[CRITIQUE] L’Établi – La révolte des cols bleus

Actuellement dans nos salles de cinéma, Mathias Gokalp dépeint en image ce que Robert Linhart a inscrit sur papier. Le long métrage reprend la fulgurante année passée par le normalien en tant qu’établi dans une usine Citroën, au lendemain de mai 68.

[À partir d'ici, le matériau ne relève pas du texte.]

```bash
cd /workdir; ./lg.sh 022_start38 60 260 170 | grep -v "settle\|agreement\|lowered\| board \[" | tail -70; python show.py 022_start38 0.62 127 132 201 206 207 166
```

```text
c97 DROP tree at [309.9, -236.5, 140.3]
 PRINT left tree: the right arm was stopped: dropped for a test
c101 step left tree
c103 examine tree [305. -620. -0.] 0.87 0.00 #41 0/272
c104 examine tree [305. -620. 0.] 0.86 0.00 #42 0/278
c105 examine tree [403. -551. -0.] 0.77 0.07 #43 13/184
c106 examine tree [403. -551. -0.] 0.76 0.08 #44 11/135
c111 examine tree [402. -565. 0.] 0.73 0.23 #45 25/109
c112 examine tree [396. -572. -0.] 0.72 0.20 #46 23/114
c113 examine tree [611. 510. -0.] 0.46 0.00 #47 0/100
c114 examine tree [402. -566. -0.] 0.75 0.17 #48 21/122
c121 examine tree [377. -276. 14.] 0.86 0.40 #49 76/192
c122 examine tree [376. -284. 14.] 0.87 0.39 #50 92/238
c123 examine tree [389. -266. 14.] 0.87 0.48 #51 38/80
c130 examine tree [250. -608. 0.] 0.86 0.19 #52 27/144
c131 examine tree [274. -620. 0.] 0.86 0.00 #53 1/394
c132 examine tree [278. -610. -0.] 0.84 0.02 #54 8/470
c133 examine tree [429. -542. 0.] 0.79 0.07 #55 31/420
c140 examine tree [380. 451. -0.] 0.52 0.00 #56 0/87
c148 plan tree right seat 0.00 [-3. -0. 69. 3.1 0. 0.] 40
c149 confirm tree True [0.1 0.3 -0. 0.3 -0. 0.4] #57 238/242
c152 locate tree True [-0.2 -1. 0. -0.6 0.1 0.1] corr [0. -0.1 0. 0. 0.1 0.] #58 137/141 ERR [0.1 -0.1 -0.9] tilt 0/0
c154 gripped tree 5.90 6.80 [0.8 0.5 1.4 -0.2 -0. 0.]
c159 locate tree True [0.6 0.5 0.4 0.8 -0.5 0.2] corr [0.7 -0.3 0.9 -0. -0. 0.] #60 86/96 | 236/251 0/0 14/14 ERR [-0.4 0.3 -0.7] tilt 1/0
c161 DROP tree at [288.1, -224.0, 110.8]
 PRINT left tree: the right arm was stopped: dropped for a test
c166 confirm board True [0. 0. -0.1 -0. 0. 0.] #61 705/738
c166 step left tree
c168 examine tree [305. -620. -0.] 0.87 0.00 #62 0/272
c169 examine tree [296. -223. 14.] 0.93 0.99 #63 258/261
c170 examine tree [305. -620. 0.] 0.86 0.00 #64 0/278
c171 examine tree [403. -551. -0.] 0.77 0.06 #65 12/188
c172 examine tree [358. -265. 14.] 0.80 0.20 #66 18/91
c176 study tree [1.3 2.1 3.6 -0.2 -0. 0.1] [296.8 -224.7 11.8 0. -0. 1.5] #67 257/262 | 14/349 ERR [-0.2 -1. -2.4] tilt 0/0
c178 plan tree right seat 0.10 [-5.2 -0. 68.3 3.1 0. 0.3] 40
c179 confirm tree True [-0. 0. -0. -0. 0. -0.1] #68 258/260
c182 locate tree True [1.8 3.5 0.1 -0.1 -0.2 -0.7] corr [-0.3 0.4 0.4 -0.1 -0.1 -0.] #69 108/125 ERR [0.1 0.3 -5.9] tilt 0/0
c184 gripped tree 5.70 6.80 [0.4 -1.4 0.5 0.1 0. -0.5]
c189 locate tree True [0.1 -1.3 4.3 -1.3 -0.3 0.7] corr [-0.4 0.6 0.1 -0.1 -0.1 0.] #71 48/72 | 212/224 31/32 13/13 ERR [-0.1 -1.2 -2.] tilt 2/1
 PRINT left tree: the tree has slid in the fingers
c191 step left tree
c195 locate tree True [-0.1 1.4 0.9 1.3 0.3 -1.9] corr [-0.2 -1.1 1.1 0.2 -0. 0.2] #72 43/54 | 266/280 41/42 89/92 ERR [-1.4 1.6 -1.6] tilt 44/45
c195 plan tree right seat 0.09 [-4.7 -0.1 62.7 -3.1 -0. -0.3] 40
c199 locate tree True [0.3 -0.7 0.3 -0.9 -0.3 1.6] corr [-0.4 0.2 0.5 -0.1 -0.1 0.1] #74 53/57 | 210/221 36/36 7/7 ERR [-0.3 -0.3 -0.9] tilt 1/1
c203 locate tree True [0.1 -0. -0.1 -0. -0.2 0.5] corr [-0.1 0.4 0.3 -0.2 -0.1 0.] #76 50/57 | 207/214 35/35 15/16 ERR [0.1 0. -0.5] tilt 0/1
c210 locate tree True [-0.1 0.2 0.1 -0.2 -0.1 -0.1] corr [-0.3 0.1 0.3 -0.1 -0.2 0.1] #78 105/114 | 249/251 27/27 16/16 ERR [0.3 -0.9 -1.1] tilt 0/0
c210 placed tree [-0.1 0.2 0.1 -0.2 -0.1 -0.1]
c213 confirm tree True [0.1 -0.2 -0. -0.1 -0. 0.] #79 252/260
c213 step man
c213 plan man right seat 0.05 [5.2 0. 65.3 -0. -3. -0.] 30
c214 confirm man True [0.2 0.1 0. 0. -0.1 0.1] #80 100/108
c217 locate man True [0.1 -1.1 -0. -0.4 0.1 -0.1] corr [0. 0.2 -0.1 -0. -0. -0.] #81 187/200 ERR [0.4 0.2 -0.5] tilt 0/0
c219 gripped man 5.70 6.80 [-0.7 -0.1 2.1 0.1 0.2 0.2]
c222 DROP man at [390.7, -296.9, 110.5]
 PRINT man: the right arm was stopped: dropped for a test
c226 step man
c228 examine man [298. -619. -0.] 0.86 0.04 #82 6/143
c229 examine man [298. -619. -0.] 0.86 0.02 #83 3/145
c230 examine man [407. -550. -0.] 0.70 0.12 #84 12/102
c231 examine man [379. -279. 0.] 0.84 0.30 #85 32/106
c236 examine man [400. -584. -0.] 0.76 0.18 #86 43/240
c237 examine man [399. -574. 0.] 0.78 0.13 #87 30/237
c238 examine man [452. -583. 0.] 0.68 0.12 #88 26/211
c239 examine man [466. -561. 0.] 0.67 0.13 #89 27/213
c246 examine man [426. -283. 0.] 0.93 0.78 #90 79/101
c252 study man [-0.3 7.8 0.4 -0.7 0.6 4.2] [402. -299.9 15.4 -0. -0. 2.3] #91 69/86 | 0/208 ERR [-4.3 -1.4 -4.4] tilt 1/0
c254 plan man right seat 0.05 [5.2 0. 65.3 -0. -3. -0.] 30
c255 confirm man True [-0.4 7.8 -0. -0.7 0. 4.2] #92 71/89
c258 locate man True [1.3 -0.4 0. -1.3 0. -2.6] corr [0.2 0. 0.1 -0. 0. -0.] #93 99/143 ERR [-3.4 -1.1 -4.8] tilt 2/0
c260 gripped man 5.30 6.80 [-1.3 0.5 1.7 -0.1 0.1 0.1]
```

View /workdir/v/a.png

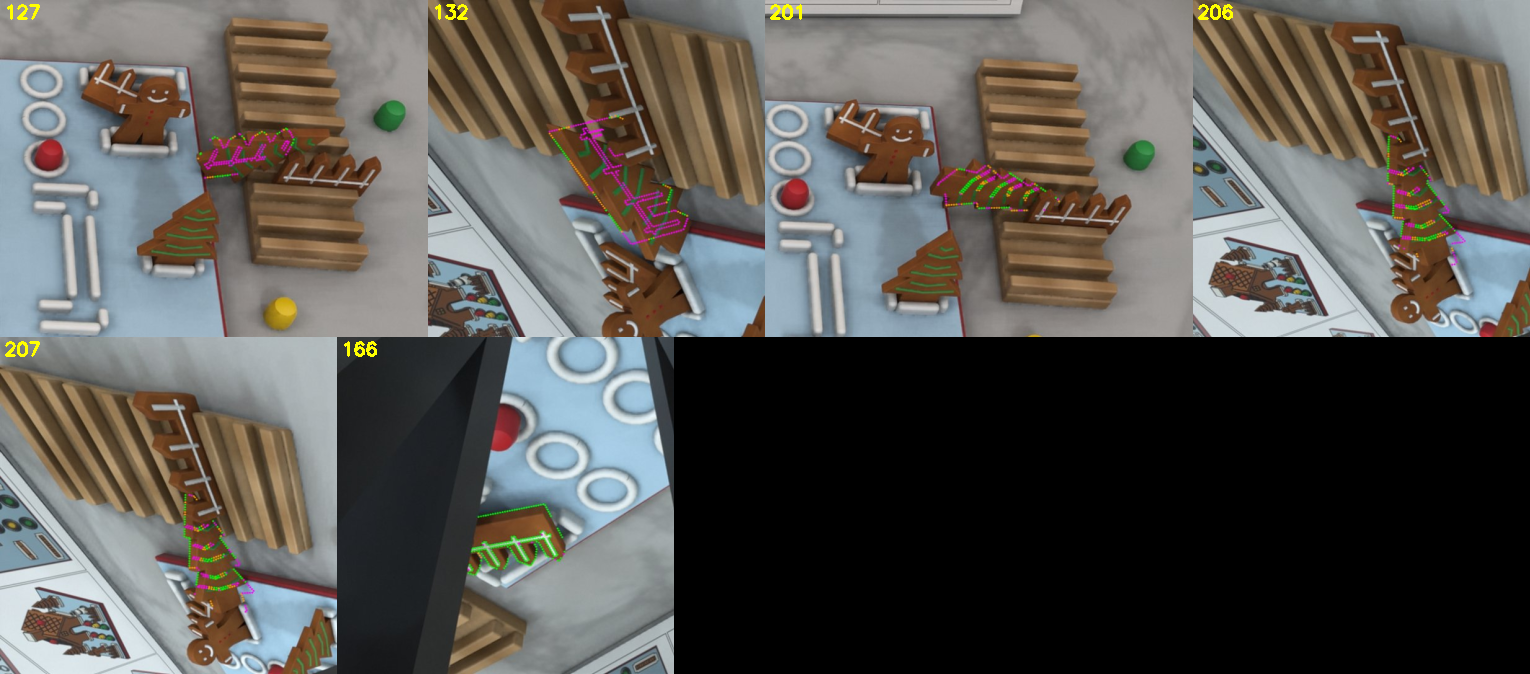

Fondateur de l’Union des Jeunesses Communistes Marxistes-Léninistes, Robert Linhart a toujours baigné dans la gauche de l’échiquier politique. À la suite de son voyage en Chine en 1967, Linhart devient maoïste et rejoint également la Gauche Prolétarienne. C’est en septembre 1968 qu’il participe au mouvement des « établis », consistant à mener la révolution ouvrière de l’intérieur. Issu de la petite bourgeoisie intellectuelle (théorisée par Marx et Engels, celle-ci capitalise ses ressources culturelles plutôt qu’économiques), le normalien contre cette idéologie bourgeoise et de petite-bourgeoisie et désire « mener une lutte intransigeante » (énonce-t-il dans le 15ème numéro des Cahiers marxistes-léninistes). C’est ainsi qu’il intègre l’usine Citroën située Porte de Choisy, dans le 13ème arrondissement de Paris, en tant qu’ouvrier spécialisé. S’immiscer au sein de la classe ouvrière et raviver la flamme révolutionnaire.

© Karé Productions

Lorsque Robert Linhart (interprété par Swann Arlaud) rejoint l’usine le premier jour, les tâches auxquelles il n’est pas habitué se présente comme une montagne complexe à surmonter. Le travail à la chaîne est rapide, répétitif et douloureux. Une douleur qui s’installe à la fois de manière instantanée par manque d’habitude mais également sur le long terme ; une santé physique qui se dégrade au fil des jours passés dans cette usine. Après de multiples tractages et un militantisme jusqu’à présent peu efficace, s’offre à notre protagoniste une occasion d’unir ses collègues contre la répression patronale. En effet, Citroën décide de se rembourser à la suite des accords de Grenelle (qui sont, rappelons-le, des décisions prises en réponse aux révoltes de mai 68, entre gouvernement, patronat et syndicats, donnant lieu à une augmentation du SMIG ou encore au paiement des jours de grève à 50%). Pour effectuer ce remboursement, l’usine prend la décision de faire travailler 3 heures de plus par semaine, sans rémunérer, suscitant ainsi le mécontentement des ouvriers. Linhart parvient alors à rallier à son militantisme davantage de ses collègues, défendant le « tout travail mérite salaire ».

© Karé Productions

À travers l’écran, le spectateur ressent dès les prémices du film, la différence de réalité entre bourgeois et ouvrier. La condition ouvrière se montre comme déplorable, les individus au bas de l’échelle sociale ne sont plus qu’une force de travail laissant place à l’aliénation et la déshumanisation de chacun. Les propos dégradants émis par la classe dominante au sein de l’usine fusent à tout moment, les pensées des ouvriers n’ont aucune importance ni existence. S’ajoutent à cela les difficultés avec la langue française et la paperasse mais aussi le racisme omniprésent en conséquence de la part importante d’immigrés. La grille des classifications entre ouvriers spécialisés et de manœuvres repose essentiellement sur des critères à caractère raciste ; l’individu originaire d’Afrique se place au plus bas de l’échelle tandis qu’un européen s’élève dans la hiérarchie ouvrière, malgré la différence de compétences. L’existence de tous s’efface lorsqu’un pied est posé sur leur lieu de travail, tandis que le film insiste sur l’existence d’une histoire propre à chacun, antérieure et extérieure à l’usine. Le travail déshumanise et les relations humaines s’intensifient paradoxalement au fil du long-métrage. Rémunérés d’un salaire médiocre, les ouvriers vivent dans la peur et l’oppression du patronat. La santé autant physique que mentale sombre de manière abyssale au fil des heures passées dans ce lieu, entraînant avec elle la démocratie et illustrant le quotidien de millions de français ; n’ayant pour seule issue ici, la révolte.

Tiré du livre de Robert Linhart pourtant publié en 1978, le film de Gokalp trouve ses marques dans le contexte politique actuel. La voix et les dires intérieurs de Linhart nous accompagnent tout au long du film, permettant à chacun de vivre cette expérience à l’encontre du capitalisme ainsi que de prendre conscience de la condition ouvrière, et ce, à travers le regard d’un établi.

L’Établi de Mathias Gokalp, 1h57, avec Swann Arlaud, Mélanie Thierry, Denis Podalydès – Au cinéma le 5 avril 2023.